Read The Repo Like A Machine

Follow one 16x16 matmul from user intent to hardware-shaped execution:

  1. examples/matmul_16.py creates random A and B, writes them to simulated HBM, runs a program, and checks C against NumPy.
  2. src/virtual_tpu/programs.py builds that program: DMA A and B into VMEM, barrier, clear C, issue MATMUL, barrier, DMA C back to HBM, halt.
  3. src/virtual_tpu/isa.py turns those operations into fixed-width instructions with explicit address spaces, flags, targets, and dimensions.
  4. src/virtual_tpu/golden.py executes the instructions against src/virtual_tpu/memory.py, including DMA behavior, matmul semantics, barriers, errors, and counters.
  5. rtl/top/virtual_tpu_v4_top.sv wires the hardware-shaped version: instruction memory, decoder, control FSM, DMA, HBM model, CMEM, two TensorCores, VMEM, MXUs, vector/reduce units, and counters.
  6. tests/python/test_golden.py checks the golden model. tests/rtl/test_chip_runner.py launches chip-level RTL tests that compare HBM-visible results and MMIO counters.
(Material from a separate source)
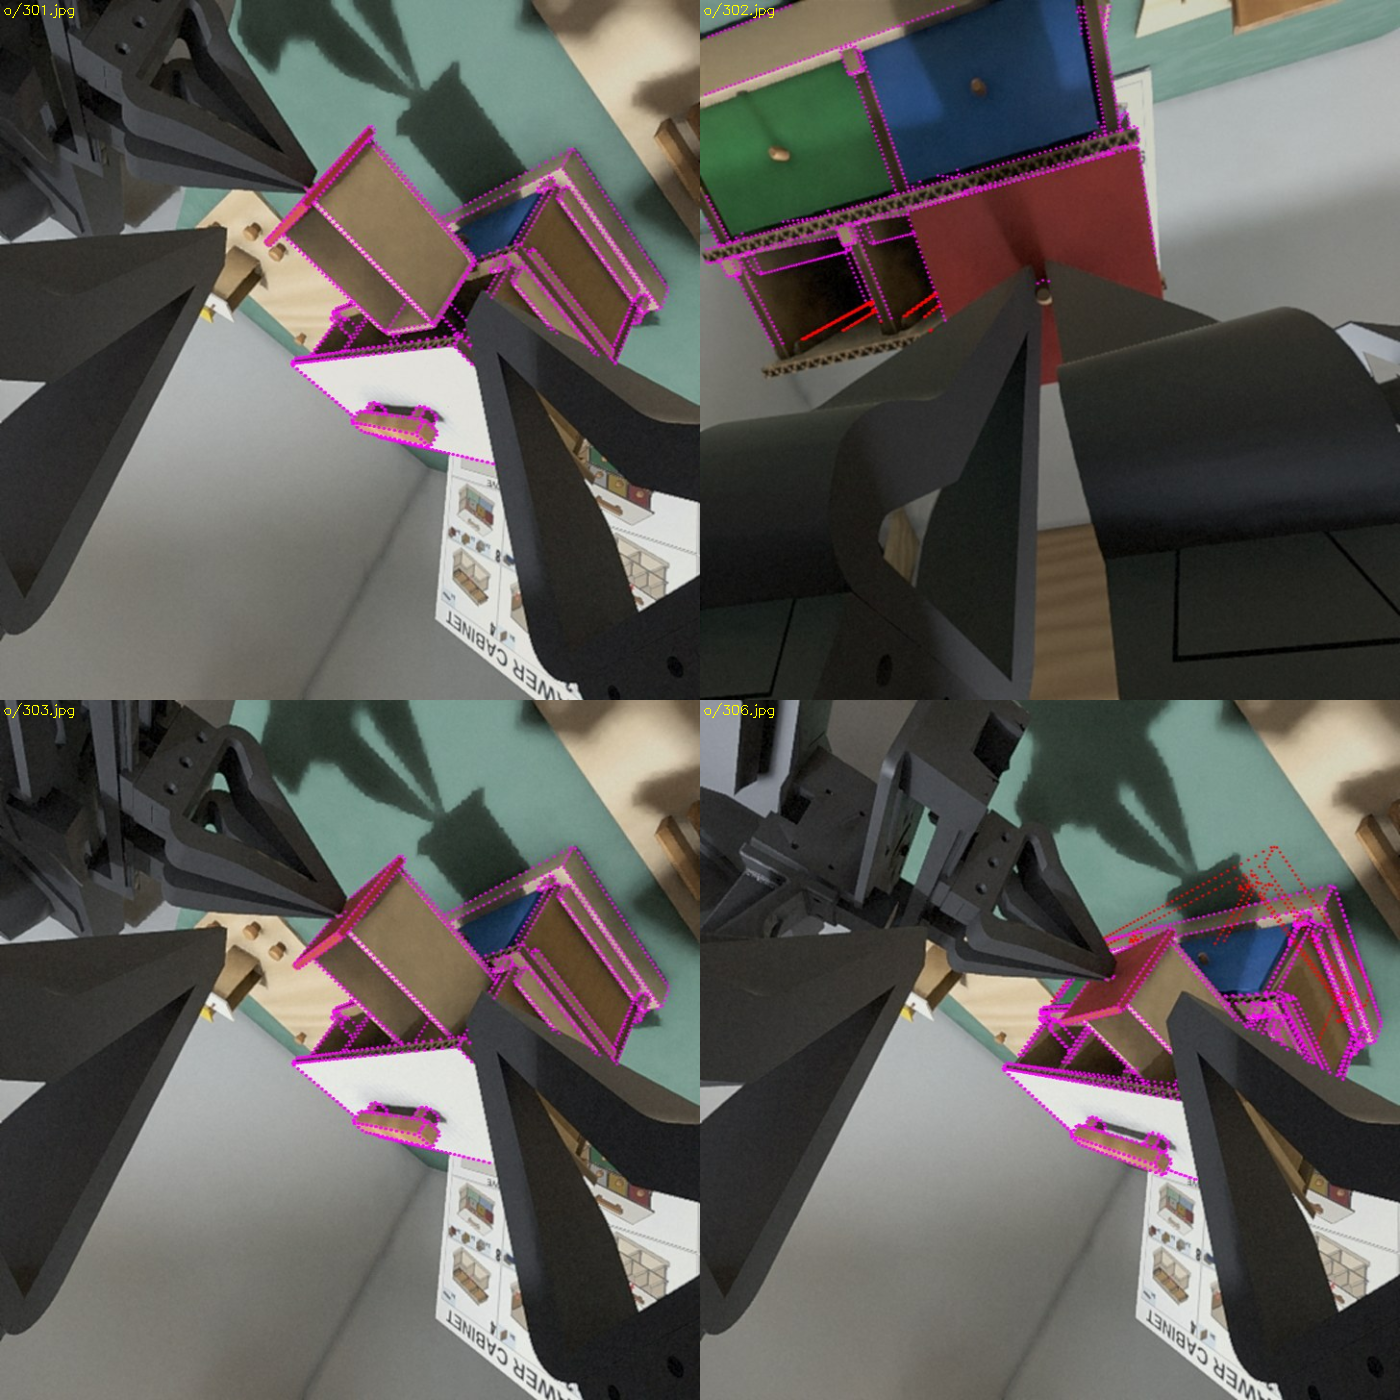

That path is the heart of the repo: a program is data movement plus local compute plus synchronization, and every layer is inspectable.

What Works Today

  • Custom 128-bit instruction encoding.
  • Python assembler and golden executor.
  • Simulated HBM, CMEM, VMEM0, and VMEM1 memory spaces.
  • Exact int8 x int8 -> int32 tiled matmul behavior.
  • Vector and reduce golden operations.
  • BF16/FP32 Python reference path and RTL-simulation matmul path.
  • Packed-tile 64x64 matmul and single-tile MLP lowering examples.
  • Python 3D mesh/torus architectural simulator.
  • Structured tiny-target layout search with JSONL experiment logs and OpenROAD fragments.
  • Golden-model performance counters.
  • Structural SystemVerilog chip top with instruction, control, memory, DMA, TensorCore, MXU, vector, reduce, and counter modules.
  • RTL CMEM/VMEM0/VMEM1/HBM data movement.
  • TC0/TC1 target-local execution, target masks, and MMIO counters.
  • pytest-based Python verification.
  • Verilator lint and cocotb unit-test harness.

BF16 matmul is supported in RTL simulation; FP16 and BF16 vector/reduce remain unsupported.

Repository Layout

docs/              Design specs, public contract, module contracts, and development plan
src/virtual_tpu/   Python ISA, assembler, memory model, golden executor, lowering, archsim
compiler/          Compatibility wrappers for the compiler package layout in docs
rtl/               SystemVerilog packages and RTL modules
tests/python/      pytest tests for the executable golden contract
tests/cocotb/      cocotb tests for RTL simulation
tests/rtl/         pytest wrappers for cocotb/Verilator tests
examples/          Small runnable programs

Where To Go Next

Development Philosophy

The project follows a verification-first loop:

public contract -> spec -> golden model -> tests -> RTL -> RTL tests -> docs

Every architectural decision should be legible, every educational simplification should be labeled, and every implemented behavior should have a test or a clear path toward one.